In all likelihood, speech recognition tools will become increasingly important as the volume of spoken content grows and customer support moves online.
Translate Lesser-known Languages at Scale
Today, content is translated mainly into about 20 world languages. Yet as internet access increases in emerging markets, people want content in their language. At the same time, the low number of local linguists makes it challenging to translate less common languages at scale. LLMs can help LSPs tackle this challenge by leveraging unsupervised learning techniques.
Unsupervised learning involves training an LLM model on a large amount of unannotated data without direct supervision or labels. This approach is helpful for low-resource languages or languages with limited annotated data. For instance, unsupervised learning methods have been used to train LLMs in languages with limited lexicons, such as West African languages.
However, it’s critical to note that models for low-resource languages will have limited performance compared to more widely spoken languages. That means it may not be suitable for content that requires a high degree of accuracy or cultural sensitivity.
The Limitations of Generative AI
Although generative AI has made significant progress in recent years, it still has limitations. As a result, human linguists need to review and modify the output.
Here are four things to consider before integrating AI into the localization process.
- Limited creativity. Generative AI produces content similar to what it learned from training data but needs help to create original or creative content. That is because the patterns limit outputs along with the rules it learns from the data. While it works well for product descriptions, technical specifications, and user-generated content, AI isn’t suitable for creative translations such as marketing and advertising.

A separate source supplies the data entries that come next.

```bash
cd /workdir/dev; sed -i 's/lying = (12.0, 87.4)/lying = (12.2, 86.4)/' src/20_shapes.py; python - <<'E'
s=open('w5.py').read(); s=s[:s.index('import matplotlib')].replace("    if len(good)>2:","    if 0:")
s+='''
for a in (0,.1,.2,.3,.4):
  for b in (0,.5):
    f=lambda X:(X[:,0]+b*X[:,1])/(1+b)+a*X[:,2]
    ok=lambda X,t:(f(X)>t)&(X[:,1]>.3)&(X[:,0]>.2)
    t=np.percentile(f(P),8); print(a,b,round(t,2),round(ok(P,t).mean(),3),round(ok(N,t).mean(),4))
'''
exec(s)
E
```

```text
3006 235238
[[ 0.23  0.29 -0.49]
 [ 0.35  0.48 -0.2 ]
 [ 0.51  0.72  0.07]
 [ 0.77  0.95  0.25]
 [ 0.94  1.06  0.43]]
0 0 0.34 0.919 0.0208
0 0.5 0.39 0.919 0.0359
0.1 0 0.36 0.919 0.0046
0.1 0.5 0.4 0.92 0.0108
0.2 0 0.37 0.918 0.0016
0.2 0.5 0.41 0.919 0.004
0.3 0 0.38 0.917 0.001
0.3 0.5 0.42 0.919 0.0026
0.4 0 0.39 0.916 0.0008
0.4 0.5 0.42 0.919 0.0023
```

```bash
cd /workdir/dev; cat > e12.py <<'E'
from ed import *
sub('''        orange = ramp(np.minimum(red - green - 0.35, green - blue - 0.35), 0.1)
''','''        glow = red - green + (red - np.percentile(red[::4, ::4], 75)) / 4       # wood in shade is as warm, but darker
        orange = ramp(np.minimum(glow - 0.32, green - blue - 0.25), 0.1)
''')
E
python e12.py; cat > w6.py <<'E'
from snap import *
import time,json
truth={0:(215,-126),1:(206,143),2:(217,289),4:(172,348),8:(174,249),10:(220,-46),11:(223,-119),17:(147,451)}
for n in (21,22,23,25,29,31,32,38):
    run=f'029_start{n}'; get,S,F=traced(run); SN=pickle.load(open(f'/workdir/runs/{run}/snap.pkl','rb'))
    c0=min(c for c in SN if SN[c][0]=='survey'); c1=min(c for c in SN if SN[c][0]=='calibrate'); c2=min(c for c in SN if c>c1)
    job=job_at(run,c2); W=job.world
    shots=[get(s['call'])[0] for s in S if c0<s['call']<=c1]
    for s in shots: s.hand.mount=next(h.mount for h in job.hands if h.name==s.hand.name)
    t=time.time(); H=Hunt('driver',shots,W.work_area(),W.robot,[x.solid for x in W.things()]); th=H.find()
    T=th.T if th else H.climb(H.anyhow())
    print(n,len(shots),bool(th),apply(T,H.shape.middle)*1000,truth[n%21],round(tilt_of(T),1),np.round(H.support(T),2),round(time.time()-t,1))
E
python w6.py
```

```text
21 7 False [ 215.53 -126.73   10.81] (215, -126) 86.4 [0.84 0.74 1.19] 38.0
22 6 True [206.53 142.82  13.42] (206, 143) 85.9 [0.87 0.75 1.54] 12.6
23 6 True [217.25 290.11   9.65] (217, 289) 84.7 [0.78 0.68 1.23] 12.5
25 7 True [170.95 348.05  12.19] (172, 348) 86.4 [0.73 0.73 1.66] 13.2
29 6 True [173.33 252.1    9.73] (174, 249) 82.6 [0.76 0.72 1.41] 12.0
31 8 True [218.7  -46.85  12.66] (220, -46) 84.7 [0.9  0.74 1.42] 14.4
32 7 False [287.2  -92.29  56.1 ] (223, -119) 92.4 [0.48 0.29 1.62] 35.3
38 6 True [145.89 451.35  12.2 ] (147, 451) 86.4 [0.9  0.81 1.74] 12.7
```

- Bias and inaccuracies. Data bias can affect AI models, which occurs when training data isn’t representative of the real world, leading to a biased or inaccurate output. Linguists with expertise should review AI-generated content for racist, sexist, and culturally inappropriate language.
- Language variables. AI applications need large volumes of data to be trained accurately; most data sets are from significant languages. Consequently, LLMs have lower accuracy rates for less common languages and alternative dialects. To address these language variables, you need a diverse team to ensure accuracy, inclusiveness, and cultural understanding.
- High computational requirements. Generative AI models are often computationally intensive and require significant resources to run and train, and this can make them impractical and costly for some applications. That means some models must be more mature to create custom localization tools.
Remember that generative AI works best for generating large volumes of localized content with minimal cost and effort. For example, generative AI can create thousands of localized versions of product descriptions for an eCommerce website. However, projects that require a nuanced understanding of the target language and culture are best left to human translators.
The Future of AI for Localization
AI is a rapidly evolving sector with seemingly endless possibilities. Open-source or commercial tools will likely offer more opportunities for localization providers to integrate this technology into workflows. Further developments will significantly expand the possible use cases and drive custom training for specific tasks and outcomes. However, despite these advances, human linguists will continue to play a role by leveraging creativity and cultural expertise.